Another medieval blood-charm which continued to be used long after the Reformation refers to the Roman solider, who by the Middle Ages had been come to be called St Longinus.
'Our Lord hung on the cross. Longinus struck him with the lance. Blood and water issued forth. Longinus raised his eyes and saw clearly. By the power which God showed Longinus, I conjure the veins and the blood that they flow no more.'
The full charm tells the story in more detail, and it is the recounting of this miracle, together with the clearly spoken statement of intent of the blood-charmer, that produces the second miracle –the staunching of the blood in the patient. Words and stories have great power.

Susannah Avery, writing in 1688, suggested that bleeding could be stopped by writing the name Veronica on the ball of the left thumb. This was linked to a 14th century legend that St Veronica, who wiped Christ’s face with a cloth, is the same woman who Jesus had early cured of an ‘issue of blood’. If that failed, Susannah suggested another charm that could be sung over the wound. 
St Veronica

'When I was going to Jordan Wood
There was the blood and there it stood
So shall thy blood stay in thy body (here the patient was named)
I do bless thee in the name of the Father, Son and Holy Ghost.'
 One charm recorded in 1928 in the Scottish Highlands had to be said by a woman to a man, and then repeated by a man to a woman, alternating until the patient’s bleeding stopped. The person reciting the charm had to hold their arms out as they spoke it.
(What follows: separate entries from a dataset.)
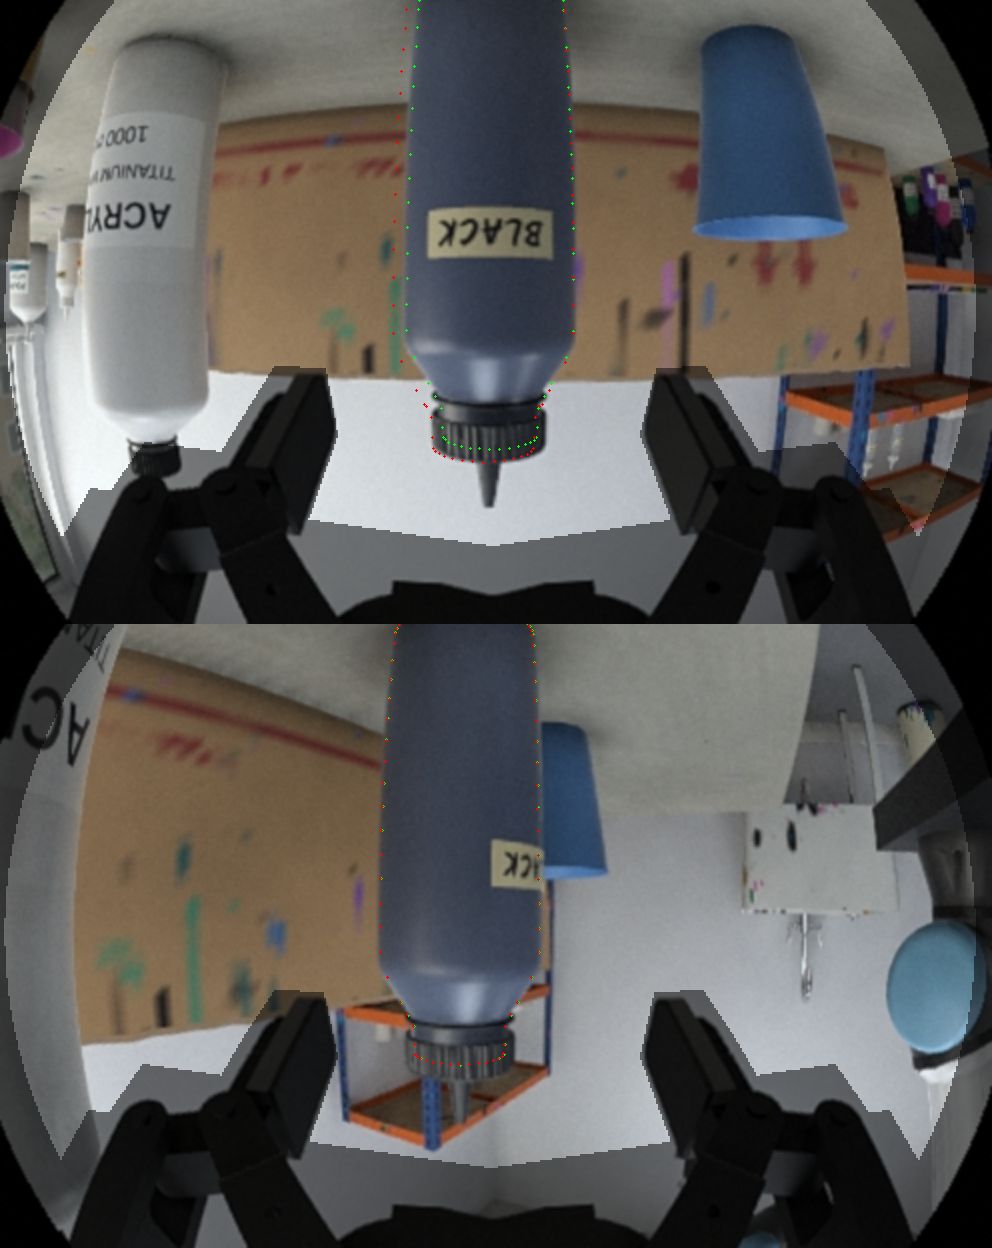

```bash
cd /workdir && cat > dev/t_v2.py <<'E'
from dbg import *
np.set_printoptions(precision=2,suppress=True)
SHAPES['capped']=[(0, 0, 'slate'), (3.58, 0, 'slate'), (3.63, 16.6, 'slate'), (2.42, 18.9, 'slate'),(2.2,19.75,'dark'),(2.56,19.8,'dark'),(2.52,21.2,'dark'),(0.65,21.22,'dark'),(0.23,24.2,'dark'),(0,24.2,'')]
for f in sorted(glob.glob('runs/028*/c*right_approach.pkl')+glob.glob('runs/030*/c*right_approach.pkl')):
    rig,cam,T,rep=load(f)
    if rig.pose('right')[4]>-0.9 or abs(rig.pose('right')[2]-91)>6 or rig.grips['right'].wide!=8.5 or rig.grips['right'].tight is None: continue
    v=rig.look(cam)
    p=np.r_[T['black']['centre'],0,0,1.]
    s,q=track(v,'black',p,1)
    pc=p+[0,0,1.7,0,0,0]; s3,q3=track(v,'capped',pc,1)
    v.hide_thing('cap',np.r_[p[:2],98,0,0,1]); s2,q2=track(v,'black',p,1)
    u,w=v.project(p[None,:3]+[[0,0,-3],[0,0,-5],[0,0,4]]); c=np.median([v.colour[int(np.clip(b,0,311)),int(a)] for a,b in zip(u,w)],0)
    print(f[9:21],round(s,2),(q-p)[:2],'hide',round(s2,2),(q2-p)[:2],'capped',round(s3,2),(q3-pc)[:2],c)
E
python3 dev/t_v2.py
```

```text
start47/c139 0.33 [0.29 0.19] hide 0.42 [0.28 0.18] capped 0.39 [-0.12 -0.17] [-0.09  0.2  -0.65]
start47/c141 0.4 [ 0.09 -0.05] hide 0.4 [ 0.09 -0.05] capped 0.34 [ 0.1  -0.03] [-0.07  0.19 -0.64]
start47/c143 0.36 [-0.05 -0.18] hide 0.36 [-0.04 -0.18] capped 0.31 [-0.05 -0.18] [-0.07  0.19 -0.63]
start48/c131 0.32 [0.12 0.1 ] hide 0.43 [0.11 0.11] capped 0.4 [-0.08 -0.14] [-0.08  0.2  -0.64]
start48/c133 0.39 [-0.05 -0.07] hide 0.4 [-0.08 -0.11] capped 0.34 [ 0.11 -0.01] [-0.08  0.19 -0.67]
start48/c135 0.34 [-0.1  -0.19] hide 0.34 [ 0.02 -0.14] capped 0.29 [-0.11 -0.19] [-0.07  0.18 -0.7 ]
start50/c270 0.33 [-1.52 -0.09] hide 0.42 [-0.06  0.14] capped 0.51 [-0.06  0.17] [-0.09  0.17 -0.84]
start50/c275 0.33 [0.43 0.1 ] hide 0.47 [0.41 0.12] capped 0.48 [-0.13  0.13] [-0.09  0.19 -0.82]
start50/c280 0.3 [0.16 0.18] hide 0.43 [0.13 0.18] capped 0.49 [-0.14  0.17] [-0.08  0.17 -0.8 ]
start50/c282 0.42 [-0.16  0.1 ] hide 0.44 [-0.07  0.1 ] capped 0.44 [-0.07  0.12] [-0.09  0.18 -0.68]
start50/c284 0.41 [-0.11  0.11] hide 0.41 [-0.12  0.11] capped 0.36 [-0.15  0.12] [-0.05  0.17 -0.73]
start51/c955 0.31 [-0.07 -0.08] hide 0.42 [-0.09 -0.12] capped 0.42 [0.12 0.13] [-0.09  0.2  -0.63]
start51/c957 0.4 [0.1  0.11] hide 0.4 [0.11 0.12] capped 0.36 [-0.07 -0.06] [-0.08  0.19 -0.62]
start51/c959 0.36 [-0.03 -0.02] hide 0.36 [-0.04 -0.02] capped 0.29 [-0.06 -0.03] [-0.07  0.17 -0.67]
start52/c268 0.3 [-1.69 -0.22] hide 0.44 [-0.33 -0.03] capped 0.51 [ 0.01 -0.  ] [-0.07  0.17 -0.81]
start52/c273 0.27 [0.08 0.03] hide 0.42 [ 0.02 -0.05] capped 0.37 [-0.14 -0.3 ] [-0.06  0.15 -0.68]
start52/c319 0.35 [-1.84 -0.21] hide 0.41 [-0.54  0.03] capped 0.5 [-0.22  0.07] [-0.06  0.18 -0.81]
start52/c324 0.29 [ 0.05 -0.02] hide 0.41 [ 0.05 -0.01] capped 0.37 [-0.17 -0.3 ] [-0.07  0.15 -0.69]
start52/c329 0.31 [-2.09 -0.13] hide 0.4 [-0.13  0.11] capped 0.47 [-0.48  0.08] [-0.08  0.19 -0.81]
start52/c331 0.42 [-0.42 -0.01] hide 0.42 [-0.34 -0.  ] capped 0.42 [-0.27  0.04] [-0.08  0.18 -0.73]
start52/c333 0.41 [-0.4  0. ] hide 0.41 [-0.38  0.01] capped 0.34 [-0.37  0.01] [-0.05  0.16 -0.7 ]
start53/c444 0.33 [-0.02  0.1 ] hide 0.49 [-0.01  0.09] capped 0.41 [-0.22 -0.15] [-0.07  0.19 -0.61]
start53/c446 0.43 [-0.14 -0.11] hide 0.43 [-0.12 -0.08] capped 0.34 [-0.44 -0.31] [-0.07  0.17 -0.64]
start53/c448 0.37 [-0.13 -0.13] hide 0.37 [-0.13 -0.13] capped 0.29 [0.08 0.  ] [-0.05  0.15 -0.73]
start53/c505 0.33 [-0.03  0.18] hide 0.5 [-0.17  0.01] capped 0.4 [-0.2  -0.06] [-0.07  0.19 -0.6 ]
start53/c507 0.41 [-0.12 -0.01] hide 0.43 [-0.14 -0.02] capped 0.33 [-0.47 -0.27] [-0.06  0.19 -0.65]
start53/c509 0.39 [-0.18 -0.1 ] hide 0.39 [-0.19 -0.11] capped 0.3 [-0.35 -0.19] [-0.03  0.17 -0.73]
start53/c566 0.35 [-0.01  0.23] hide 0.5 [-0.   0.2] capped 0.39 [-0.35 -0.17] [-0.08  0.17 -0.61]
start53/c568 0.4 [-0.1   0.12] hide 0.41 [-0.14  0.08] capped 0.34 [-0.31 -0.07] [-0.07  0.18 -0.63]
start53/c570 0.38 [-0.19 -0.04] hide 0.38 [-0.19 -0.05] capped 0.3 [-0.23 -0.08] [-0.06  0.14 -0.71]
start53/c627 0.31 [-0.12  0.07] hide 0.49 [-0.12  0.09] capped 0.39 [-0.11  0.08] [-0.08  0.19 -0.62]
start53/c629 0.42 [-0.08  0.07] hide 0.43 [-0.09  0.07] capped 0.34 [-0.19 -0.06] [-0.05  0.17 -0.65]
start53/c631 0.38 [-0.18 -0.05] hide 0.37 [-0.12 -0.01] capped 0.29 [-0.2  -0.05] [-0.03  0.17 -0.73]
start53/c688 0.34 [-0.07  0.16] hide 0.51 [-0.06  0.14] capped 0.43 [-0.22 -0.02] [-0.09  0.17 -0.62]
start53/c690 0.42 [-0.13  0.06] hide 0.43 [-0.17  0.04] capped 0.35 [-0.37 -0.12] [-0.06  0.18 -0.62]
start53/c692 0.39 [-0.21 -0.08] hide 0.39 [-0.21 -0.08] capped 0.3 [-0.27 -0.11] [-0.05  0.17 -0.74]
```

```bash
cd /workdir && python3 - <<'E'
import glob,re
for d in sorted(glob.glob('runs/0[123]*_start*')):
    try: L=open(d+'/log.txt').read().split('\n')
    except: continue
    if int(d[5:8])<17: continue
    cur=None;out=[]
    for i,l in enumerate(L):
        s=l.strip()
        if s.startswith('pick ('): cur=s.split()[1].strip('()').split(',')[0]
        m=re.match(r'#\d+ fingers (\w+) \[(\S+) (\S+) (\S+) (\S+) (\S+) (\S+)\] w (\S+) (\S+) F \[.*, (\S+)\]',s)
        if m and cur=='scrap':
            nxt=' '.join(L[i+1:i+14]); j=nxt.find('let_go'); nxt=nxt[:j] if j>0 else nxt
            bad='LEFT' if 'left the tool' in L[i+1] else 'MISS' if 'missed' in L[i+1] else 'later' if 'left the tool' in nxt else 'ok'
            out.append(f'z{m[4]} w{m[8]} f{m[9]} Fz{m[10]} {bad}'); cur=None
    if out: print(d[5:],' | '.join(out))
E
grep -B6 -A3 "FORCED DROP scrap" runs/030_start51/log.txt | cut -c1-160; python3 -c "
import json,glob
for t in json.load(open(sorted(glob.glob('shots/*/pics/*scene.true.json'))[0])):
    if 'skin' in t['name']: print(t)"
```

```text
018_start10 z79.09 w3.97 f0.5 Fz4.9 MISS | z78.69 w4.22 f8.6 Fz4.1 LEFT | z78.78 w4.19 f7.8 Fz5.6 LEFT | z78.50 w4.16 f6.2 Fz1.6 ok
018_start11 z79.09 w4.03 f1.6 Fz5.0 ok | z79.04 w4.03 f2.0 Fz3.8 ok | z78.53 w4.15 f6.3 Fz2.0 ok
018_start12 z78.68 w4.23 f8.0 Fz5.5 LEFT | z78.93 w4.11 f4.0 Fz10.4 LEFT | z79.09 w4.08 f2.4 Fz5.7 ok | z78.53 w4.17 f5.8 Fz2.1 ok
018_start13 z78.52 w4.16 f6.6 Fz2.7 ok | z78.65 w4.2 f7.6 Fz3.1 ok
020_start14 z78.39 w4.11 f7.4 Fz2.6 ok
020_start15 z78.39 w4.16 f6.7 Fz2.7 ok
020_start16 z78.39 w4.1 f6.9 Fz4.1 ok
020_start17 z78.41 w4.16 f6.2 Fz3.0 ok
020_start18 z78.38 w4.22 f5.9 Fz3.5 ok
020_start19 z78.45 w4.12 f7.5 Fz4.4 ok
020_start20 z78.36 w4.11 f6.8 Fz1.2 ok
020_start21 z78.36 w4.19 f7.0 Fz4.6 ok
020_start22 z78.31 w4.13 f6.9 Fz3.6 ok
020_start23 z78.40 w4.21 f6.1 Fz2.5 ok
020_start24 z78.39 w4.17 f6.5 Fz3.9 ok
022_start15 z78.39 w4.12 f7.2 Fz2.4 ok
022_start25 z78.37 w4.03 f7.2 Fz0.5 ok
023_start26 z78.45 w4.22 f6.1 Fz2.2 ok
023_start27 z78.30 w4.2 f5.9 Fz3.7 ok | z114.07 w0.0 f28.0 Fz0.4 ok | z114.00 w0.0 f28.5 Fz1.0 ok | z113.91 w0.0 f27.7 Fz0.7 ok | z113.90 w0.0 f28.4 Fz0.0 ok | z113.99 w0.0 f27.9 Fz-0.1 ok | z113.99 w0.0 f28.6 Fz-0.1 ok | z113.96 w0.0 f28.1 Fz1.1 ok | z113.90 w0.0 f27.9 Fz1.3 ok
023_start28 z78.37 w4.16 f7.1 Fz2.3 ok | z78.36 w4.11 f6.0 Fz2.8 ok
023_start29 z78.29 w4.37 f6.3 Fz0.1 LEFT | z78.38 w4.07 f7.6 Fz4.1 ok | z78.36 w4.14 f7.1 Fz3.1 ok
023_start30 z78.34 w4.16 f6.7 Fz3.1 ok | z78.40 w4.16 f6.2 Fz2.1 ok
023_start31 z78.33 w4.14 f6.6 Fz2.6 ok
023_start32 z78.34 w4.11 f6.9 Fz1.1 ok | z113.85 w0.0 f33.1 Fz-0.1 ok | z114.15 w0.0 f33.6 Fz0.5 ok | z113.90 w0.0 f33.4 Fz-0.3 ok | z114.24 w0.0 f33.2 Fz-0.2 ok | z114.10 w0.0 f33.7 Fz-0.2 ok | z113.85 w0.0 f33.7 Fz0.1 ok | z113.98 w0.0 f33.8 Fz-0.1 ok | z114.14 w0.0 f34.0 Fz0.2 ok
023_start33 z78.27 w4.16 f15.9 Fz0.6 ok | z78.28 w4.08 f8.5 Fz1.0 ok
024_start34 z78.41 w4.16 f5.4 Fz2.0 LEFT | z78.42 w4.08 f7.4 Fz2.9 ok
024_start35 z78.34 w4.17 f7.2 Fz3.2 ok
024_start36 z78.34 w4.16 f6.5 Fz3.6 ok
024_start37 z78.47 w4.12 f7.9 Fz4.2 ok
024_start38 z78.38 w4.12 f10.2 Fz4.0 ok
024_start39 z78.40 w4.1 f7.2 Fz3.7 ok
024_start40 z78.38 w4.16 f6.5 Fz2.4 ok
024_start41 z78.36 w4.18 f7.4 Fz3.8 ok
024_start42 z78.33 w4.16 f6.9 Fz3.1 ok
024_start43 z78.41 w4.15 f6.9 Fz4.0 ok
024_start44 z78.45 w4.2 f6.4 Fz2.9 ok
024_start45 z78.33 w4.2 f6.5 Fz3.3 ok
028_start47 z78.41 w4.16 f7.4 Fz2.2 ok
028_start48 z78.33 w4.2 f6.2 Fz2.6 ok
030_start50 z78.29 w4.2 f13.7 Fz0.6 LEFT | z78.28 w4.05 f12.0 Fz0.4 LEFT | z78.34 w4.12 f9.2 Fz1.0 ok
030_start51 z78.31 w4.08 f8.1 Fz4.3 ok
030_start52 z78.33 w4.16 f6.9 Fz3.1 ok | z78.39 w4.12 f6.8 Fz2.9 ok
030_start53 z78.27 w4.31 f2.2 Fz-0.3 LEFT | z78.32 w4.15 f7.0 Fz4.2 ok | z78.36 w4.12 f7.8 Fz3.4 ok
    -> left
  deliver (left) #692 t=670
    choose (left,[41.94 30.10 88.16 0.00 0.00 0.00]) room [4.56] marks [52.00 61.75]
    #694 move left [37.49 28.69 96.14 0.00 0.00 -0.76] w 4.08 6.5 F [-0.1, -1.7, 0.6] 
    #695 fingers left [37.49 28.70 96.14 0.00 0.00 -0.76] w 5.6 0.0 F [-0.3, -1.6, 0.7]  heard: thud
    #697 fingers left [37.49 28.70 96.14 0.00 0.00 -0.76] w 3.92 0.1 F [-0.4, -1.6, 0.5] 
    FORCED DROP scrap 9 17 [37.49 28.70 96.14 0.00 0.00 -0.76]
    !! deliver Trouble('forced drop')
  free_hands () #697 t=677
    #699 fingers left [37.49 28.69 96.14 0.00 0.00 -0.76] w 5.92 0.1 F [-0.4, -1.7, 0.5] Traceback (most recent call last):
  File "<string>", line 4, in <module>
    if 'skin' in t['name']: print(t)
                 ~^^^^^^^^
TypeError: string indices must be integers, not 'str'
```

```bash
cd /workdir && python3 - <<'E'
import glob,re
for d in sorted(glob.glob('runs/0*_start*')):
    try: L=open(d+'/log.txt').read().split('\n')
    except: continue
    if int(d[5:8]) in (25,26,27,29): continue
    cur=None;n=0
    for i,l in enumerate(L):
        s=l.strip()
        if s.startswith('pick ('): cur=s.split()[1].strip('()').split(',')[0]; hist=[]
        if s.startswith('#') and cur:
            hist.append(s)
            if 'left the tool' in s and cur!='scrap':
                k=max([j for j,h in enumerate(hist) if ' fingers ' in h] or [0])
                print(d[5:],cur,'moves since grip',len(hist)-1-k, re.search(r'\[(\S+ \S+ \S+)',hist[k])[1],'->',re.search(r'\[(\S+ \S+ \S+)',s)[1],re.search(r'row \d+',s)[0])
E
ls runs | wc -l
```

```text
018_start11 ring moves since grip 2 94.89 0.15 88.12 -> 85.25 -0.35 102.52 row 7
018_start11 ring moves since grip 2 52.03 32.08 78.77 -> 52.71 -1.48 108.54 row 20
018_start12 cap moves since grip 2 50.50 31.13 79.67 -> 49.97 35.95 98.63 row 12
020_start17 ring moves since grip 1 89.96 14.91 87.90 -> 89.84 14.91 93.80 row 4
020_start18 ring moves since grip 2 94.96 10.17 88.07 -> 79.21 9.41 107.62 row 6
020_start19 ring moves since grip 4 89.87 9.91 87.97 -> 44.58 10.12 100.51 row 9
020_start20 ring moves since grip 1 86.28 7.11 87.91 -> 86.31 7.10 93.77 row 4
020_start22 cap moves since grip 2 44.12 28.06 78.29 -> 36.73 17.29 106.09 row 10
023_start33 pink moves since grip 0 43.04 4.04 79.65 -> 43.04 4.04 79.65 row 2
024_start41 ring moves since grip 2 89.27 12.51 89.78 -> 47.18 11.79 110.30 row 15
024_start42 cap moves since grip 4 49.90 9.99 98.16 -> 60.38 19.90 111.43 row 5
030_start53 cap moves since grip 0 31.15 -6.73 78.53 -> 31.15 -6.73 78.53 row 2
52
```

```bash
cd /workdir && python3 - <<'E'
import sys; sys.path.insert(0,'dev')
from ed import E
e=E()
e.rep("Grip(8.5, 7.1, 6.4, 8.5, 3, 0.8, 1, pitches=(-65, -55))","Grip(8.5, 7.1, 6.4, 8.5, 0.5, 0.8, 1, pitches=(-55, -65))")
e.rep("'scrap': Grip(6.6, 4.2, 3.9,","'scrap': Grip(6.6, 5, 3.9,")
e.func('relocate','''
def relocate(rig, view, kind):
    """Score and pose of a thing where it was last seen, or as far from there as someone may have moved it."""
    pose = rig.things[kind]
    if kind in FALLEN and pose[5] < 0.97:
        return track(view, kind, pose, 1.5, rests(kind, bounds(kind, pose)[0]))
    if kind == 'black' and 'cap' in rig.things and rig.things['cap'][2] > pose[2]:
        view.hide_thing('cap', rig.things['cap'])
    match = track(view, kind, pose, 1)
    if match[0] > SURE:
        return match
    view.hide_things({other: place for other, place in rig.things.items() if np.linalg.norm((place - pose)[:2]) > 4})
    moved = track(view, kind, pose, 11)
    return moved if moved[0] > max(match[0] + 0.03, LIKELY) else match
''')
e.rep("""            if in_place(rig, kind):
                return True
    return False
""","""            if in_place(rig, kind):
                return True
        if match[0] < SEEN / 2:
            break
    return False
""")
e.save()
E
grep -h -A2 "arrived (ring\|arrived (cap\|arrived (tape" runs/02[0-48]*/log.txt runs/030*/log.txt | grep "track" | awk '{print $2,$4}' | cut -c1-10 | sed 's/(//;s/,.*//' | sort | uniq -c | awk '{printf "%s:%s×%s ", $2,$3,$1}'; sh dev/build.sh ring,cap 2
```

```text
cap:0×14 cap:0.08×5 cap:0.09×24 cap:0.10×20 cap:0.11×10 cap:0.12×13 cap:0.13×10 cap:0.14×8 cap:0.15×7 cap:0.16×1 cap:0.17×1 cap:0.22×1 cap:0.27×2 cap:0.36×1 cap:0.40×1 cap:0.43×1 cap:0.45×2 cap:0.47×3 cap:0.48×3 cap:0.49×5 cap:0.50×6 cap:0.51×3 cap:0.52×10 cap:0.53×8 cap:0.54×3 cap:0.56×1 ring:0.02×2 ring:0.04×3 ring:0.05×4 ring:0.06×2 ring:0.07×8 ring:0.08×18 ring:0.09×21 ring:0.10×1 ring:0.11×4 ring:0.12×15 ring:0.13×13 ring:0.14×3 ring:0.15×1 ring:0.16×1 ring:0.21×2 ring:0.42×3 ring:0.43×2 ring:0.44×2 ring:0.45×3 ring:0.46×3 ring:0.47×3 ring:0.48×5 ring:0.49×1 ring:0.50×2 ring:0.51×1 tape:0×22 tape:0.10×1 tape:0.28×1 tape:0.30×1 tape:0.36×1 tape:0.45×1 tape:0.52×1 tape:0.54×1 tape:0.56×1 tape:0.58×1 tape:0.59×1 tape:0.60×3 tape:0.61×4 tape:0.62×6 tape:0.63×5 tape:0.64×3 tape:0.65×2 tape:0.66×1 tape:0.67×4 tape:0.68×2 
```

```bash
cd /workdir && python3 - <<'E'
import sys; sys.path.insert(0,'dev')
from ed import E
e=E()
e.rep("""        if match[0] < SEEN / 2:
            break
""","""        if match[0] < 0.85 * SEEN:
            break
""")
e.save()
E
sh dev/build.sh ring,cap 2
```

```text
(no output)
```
'The charm of God the Great.
The free gift of Mary.
The free gift of God.
The free gift of every priest and churchman
The free gift of Michael the strong
That would put strength in the sun.'

In this last line there is lovely echo of the old gods who might originally be invoked in the blood-charm. And given the current crisis in our health service, it looks as if we will have to hope that blood-charmers among us still retain their powers.

1 comment:

Sue Purkiss said...

Fascinating - I'd never heard of blood-charmers before!